Community Legal Services of Philadelphia (CLS) has been at the forefront of legal and policy advocacy for people with criminal records for almost three decades. Here are a few examples.
- CLS started filing Title VII race discrimination charges in cases involving failure to hire for a criminal record since the 1990s and was one of the earliest advocates for the 2012 update of EEOC’s criminal record guidance.
- We have established that lifetime employment bans in state law violate the PA Constitution.
- We have litigated class actions against background screeners for their inaccurate background checks.
- We have written nationally recognized reports on collateral consequences, such as the One Strike and You’re Out report co-written with the Center for American Progress (CAP).
- We have raised awareness of issues through national media such as PBS, NPR, the WSJ, and the NYT.
- We hosted U.S. Attorney General Loretta Lynch and HUD Secretary Julián Castro for National Reentry Week in 2016.
CLS’s record clearing work, through expungement and sealing, is notable in its own right. Read on below to learn more.
How many cases does CLS expunge or seal each year?
A growing number. In 2017, CLS served 606 clients in expungement cases, fully or partially sealing 3,049 cases, up from 611cases expunged in 2012.
How did CLS grow its practice so significantly? Over the past few years, we have focused on ways to increase our productivity and our outreach.

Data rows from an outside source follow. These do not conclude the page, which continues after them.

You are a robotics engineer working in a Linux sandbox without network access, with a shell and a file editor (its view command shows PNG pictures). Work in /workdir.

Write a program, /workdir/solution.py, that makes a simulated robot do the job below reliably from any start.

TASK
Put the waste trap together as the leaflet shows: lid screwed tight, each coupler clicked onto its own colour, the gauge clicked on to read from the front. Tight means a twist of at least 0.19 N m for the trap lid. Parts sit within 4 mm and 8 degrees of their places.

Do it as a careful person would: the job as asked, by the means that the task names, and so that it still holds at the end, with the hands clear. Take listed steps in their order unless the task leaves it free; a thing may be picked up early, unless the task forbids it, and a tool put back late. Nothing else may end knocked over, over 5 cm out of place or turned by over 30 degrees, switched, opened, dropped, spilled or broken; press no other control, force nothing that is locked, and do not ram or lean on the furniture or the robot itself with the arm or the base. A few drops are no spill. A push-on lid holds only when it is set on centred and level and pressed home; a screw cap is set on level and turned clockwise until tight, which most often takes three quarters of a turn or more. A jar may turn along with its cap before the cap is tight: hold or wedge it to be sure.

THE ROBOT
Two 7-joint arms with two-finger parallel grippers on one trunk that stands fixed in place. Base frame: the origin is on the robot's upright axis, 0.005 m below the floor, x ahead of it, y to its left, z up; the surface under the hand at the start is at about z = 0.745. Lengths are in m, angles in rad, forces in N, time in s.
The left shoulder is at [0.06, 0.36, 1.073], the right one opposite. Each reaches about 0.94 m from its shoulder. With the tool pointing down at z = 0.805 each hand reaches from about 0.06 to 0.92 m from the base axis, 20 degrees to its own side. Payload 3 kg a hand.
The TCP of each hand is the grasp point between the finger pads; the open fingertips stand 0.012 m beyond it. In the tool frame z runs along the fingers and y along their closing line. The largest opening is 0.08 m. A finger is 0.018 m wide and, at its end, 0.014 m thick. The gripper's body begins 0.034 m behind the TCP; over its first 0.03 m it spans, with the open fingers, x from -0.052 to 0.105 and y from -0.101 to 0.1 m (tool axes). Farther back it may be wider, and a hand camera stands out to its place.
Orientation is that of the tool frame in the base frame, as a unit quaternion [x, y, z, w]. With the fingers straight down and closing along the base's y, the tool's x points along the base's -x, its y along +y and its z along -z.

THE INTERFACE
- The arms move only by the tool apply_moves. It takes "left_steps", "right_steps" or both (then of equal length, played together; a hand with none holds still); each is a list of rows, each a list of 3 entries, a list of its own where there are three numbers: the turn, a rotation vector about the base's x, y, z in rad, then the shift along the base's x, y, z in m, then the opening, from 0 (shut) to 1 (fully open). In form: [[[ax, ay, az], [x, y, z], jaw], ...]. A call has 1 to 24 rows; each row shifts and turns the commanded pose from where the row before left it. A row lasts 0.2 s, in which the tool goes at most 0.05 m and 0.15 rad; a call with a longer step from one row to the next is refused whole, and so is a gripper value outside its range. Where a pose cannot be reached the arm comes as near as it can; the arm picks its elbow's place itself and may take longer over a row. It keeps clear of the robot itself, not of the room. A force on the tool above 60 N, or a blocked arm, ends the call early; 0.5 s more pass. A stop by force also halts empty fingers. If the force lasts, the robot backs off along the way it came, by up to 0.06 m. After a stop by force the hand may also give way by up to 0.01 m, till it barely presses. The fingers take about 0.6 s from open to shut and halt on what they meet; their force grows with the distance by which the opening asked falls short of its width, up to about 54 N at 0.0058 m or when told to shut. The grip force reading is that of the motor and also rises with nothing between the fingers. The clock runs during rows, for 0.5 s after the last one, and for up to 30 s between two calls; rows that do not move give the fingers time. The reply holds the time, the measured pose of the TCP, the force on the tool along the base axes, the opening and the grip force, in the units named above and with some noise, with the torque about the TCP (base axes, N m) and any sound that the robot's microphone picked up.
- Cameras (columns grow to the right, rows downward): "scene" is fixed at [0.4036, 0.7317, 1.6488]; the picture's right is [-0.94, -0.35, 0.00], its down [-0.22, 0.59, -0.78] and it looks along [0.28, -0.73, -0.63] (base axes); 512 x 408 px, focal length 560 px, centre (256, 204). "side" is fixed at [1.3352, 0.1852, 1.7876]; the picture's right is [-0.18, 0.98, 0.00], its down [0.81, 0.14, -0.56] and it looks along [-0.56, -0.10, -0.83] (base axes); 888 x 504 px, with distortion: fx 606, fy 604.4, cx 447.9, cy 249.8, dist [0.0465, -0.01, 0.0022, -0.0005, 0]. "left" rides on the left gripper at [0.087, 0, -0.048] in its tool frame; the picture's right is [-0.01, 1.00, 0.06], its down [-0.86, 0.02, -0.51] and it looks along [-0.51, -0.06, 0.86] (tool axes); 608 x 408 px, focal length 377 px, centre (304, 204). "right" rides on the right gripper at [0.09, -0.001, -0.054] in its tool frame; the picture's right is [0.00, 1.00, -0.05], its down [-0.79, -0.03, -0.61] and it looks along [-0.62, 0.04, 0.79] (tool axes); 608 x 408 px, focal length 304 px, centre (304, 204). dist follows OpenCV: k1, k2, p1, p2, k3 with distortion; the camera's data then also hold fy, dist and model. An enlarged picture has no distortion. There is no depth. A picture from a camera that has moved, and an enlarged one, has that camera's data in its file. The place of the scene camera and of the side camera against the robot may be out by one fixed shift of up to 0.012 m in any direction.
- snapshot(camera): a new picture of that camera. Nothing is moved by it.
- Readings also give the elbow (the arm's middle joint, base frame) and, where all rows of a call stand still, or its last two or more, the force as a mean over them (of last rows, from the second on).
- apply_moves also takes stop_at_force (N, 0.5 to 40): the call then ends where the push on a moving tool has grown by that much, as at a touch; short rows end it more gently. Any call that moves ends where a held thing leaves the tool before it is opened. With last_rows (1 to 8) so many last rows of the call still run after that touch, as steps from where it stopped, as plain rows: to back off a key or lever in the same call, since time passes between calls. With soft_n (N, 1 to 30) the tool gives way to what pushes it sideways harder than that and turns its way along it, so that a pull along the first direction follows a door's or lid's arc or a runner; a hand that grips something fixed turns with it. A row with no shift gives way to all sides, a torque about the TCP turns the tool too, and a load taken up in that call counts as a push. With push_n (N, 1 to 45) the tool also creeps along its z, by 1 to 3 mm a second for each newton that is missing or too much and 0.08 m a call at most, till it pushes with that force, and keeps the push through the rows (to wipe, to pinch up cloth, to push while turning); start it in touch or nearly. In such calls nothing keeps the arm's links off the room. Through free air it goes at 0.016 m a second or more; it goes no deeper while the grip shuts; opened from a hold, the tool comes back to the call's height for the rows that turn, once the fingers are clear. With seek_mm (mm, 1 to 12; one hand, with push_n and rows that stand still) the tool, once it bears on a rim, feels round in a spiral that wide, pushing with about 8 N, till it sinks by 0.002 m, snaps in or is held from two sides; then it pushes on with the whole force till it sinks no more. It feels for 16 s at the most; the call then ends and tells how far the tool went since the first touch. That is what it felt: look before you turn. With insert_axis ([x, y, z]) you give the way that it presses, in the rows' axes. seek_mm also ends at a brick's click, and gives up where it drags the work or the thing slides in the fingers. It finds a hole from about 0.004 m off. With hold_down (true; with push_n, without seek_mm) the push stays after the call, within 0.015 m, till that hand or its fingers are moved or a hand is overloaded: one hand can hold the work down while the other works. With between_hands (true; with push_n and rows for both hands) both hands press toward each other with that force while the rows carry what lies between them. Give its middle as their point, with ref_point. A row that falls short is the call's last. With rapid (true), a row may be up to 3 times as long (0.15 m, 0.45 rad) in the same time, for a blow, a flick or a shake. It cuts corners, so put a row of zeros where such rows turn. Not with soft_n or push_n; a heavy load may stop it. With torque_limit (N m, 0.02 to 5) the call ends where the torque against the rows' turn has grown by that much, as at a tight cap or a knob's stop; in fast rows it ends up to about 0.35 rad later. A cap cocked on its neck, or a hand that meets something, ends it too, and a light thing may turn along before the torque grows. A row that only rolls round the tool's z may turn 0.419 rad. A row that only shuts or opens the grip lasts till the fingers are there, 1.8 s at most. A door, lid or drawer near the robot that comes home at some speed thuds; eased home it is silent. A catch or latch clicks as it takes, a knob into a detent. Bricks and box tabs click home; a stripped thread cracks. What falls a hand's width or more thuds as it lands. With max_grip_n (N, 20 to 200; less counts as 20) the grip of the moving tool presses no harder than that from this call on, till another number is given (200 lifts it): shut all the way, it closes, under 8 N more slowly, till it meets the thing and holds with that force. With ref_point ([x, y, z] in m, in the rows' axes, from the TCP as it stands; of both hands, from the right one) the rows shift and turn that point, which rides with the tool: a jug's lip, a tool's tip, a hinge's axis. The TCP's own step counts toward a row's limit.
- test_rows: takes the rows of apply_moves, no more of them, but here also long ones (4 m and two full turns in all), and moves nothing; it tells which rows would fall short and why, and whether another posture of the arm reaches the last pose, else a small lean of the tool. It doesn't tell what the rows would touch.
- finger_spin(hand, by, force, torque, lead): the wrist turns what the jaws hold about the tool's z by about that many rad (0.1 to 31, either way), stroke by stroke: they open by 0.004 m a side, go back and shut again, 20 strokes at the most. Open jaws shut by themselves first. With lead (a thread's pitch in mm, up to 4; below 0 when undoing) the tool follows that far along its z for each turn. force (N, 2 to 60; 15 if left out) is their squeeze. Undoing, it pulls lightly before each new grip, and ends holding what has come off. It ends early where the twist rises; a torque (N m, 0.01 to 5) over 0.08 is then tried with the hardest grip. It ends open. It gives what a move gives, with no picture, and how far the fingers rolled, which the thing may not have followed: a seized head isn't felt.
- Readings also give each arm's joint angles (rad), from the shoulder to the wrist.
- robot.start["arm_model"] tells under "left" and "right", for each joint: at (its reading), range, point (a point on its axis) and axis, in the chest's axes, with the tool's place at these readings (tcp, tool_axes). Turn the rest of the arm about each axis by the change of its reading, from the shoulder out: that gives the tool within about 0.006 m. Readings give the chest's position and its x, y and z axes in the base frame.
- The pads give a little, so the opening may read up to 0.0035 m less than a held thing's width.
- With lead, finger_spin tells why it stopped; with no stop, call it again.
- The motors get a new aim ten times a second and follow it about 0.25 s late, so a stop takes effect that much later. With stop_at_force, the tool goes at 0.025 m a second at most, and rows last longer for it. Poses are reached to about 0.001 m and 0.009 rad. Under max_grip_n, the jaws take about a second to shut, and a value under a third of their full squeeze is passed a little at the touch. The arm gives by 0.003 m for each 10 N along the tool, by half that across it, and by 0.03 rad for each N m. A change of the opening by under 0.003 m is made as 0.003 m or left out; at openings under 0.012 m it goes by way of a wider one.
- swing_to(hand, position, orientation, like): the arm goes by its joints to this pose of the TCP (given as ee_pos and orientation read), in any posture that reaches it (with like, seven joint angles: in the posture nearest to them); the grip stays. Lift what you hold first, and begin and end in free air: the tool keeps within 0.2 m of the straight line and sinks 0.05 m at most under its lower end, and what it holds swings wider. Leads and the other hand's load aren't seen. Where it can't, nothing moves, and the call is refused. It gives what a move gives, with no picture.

- Expungement Generator: In 2011, CLS developed a web-based program that automates the process of generating PA expungement petitions. Production time was reduced from several hours to several minutes. The software has been shared freely with non-profit attorneys and with pro bono clinics around the state and has been used to generate over 30,000 petitions statewide.
- Clinics: Beginning in the fall of 2014, CLS began reaching underserved sections of Philadelphia by conducting neighborhood expungement clinics. These clinics use law student volunteers to expand our resources. Through the clinics, we have increased our reach with the City. We also have provided technical assistance to expungement clinics run by the Philadelphia Bar Assn and other groups.
But that’s not all. CLS also has been performing expungement work with national ramifications.
- National Clean Slate Clearinghouse: CLS is part of a US Dept. of Labor contract to expand record clearing representation nationwide. Our role is to conduct outreach to nonprofit lawyers and others to encourage expungement work and to provide backup to those lawyers who are performing this work. We speak at conferences, developed a provider network, develop technological supports; and help educate the field through postings and papers.
- Amicus support: CLS wrote a brief to the GA Supreme Court describing policy reasons to read that state’s new expungement law broadly. The brief has since been repurposed for similar cases.
- Communications: CLS has taken a lead in promoting the importance of record-clearing in the press (such as “The Solace of Oblivion,” The New Yorker (Sept. 29, 2014)) and in national conferences (such as the ABA’s National Summit on Collateral Consequences).
- Commercial screeners reporting expunged cases: With co-counsel from Francis & Mailman, CLS has litigated several national class actions against background screeners that report expunged cases in employment and housing background checks. We also have promoted best practices for notifying the commercial databases of expunged cases. We facilitated a story on the issue in the WSJ. We have published articles about the subject, including for the ABA Criminal Justice quarterly magazine. We conducted a national webinar for advocates, and we presented on the topic to conferences of state court judges and administrators.
But the best is yet to come.
PA’s “Clean Slate” bill would automatically seal old non-violent misdemeanor convictions after 10 years and all non-convictions within weeks.
- The idea: When thinking about how to best expand record-clearing for our clients, CLS homed in on the possibility of automatically sealing many thousands of cases through computer queries of electronic records, rather than by the current requirement of filing individual petitions. This idea became the central recommendation of the One Strike paper with CAP.
- Current legislation: CLS has played a central role in drafting and advocating for the Clean Slate legislation that would implement automatic sealing in PA, as well as expanding sealing to first-degree misdemeanors. The identical bills in the Senate (SB 529 of 2017) and the House (HB 1419 of 2017) have bipartisan cosponsorship. The prime sponsors in the Senate – where more than half of the members are cosponsors – are Sen. Scott Wagner (R-York) and Sen. Anthony Williams (D-Phila.). In the House, the prime sponsors are Rep. Sheryl Delozier (R-Cumberland) and Rep. Jordan Harris (D-Phila). The bill is supported by Gov. Wolf.
- The national press: PA’s Clean Slate concept has been given national attention in an article in The Atlantic, “Simplifying How the Courts Seal Criminal Records” (April 6, 2017).
- Expansion beyond PA: The WK Kellogg Foundation has funded CLS and CAP to provide support and funding to advocates in several other states to promote the Clean Slate automatic sealing model.